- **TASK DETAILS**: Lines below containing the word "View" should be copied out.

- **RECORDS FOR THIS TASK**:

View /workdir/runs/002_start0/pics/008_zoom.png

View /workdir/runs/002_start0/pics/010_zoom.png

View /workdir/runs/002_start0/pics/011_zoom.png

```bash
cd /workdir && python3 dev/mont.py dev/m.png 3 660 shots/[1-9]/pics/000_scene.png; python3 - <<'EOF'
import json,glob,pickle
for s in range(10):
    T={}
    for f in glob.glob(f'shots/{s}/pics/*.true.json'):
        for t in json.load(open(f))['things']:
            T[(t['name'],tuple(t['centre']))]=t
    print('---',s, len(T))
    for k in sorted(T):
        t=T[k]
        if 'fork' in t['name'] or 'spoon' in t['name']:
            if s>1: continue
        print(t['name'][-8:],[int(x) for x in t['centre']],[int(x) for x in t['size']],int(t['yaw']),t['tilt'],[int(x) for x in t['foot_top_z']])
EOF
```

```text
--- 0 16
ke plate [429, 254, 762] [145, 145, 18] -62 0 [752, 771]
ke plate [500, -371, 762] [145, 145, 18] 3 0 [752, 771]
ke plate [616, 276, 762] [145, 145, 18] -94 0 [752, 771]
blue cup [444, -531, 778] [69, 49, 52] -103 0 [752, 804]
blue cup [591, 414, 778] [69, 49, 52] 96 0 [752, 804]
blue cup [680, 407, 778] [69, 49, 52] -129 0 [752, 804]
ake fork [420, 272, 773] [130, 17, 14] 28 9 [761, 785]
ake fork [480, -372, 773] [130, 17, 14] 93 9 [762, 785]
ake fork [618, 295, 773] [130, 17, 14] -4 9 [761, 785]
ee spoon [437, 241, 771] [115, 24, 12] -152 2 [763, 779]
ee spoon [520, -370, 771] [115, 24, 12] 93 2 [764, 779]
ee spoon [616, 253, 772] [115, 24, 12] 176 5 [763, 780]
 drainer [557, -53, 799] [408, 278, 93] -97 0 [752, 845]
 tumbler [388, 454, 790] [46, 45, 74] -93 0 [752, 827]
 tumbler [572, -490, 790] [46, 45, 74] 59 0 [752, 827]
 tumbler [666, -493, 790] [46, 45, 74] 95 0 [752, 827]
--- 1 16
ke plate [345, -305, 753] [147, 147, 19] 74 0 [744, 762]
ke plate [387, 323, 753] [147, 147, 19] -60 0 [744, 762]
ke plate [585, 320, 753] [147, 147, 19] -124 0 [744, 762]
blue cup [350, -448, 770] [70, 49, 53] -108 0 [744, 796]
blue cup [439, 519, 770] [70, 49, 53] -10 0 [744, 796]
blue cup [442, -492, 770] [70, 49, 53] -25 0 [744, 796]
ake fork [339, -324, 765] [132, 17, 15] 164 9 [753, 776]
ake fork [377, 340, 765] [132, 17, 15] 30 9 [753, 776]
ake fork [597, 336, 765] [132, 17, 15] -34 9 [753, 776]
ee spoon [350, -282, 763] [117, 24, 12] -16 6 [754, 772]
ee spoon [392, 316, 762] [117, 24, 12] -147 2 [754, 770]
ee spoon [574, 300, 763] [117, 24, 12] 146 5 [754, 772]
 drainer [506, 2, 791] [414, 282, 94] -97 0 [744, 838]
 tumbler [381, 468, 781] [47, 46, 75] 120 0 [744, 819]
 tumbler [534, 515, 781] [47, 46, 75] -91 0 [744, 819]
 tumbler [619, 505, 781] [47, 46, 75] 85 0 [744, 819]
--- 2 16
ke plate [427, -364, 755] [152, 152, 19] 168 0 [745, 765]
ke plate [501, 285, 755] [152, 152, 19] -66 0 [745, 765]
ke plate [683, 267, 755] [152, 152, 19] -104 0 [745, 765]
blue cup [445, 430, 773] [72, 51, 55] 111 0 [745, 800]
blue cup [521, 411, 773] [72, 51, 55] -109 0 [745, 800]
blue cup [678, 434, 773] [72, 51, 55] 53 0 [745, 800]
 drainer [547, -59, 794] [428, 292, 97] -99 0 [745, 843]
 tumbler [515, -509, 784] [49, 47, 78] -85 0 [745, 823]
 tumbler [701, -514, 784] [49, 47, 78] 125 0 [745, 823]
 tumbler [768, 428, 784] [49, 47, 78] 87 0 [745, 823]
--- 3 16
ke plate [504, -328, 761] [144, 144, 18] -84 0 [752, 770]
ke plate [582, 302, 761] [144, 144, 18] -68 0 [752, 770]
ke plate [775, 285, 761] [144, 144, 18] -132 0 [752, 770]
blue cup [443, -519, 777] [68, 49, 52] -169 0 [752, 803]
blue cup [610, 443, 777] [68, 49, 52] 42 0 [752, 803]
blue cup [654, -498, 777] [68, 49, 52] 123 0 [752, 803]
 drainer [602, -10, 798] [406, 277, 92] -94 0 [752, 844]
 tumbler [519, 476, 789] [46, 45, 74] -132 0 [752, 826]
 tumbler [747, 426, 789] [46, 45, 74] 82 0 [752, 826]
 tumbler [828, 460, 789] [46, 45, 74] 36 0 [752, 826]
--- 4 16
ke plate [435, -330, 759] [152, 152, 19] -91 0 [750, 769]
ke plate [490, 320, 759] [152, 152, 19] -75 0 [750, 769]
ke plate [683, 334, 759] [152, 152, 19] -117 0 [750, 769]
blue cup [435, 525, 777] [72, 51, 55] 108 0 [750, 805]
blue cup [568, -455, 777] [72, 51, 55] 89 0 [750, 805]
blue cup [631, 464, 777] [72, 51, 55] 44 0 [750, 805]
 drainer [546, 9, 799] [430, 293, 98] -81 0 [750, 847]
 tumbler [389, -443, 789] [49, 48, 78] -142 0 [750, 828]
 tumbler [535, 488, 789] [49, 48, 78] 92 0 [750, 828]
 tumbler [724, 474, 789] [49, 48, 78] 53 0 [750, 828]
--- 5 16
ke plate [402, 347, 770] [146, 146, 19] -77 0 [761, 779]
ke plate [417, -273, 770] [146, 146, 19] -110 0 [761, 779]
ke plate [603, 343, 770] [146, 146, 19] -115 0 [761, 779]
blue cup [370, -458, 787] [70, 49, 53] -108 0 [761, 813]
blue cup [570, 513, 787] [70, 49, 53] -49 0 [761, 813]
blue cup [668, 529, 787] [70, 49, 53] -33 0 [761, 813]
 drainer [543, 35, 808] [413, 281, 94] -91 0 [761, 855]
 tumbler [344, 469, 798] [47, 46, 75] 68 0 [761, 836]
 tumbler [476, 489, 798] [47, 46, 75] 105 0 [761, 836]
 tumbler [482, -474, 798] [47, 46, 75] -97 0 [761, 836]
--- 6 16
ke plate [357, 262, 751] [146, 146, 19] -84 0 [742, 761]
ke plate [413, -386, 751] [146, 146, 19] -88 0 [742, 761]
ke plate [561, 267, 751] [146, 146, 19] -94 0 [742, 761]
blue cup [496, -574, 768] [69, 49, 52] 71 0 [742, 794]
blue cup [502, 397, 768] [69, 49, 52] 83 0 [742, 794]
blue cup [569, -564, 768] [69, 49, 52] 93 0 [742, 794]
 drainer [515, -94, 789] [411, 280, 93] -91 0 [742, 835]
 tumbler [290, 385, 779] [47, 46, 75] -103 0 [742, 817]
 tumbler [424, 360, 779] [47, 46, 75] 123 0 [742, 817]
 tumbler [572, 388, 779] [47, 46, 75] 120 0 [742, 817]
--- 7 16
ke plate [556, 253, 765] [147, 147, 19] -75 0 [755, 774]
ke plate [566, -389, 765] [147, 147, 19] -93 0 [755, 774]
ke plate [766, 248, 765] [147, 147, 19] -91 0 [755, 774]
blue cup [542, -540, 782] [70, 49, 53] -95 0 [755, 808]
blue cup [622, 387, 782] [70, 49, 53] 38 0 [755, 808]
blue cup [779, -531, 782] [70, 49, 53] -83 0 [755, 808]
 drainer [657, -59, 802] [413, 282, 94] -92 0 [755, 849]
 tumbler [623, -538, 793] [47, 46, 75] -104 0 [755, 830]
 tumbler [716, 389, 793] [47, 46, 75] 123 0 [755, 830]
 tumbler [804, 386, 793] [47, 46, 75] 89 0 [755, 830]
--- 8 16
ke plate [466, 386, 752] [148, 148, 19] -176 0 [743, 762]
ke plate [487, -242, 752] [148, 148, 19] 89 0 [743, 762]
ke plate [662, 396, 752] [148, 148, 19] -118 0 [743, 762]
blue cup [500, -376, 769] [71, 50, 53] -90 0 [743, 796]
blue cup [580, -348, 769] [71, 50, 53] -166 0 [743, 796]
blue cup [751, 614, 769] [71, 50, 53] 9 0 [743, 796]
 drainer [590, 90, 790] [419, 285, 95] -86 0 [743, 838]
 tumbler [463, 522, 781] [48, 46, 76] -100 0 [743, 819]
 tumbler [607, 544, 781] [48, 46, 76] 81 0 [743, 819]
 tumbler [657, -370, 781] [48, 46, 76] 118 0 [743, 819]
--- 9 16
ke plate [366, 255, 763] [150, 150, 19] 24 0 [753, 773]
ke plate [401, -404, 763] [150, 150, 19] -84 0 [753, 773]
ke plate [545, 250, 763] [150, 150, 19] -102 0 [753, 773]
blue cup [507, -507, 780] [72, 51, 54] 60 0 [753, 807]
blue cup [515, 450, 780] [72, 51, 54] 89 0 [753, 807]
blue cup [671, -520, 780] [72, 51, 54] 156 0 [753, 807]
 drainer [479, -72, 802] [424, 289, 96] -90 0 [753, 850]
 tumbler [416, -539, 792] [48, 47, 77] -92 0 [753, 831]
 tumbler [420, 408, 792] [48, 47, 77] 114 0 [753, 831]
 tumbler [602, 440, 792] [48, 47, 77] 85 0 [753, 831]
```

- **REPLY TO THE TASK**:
View /workdir/runs/002_start0/pics/008_zoom.png
View /workdir/runs/002_start0/pics/010_zoom.png
View /workdir/runs/002_start0/pics/011_zoom.png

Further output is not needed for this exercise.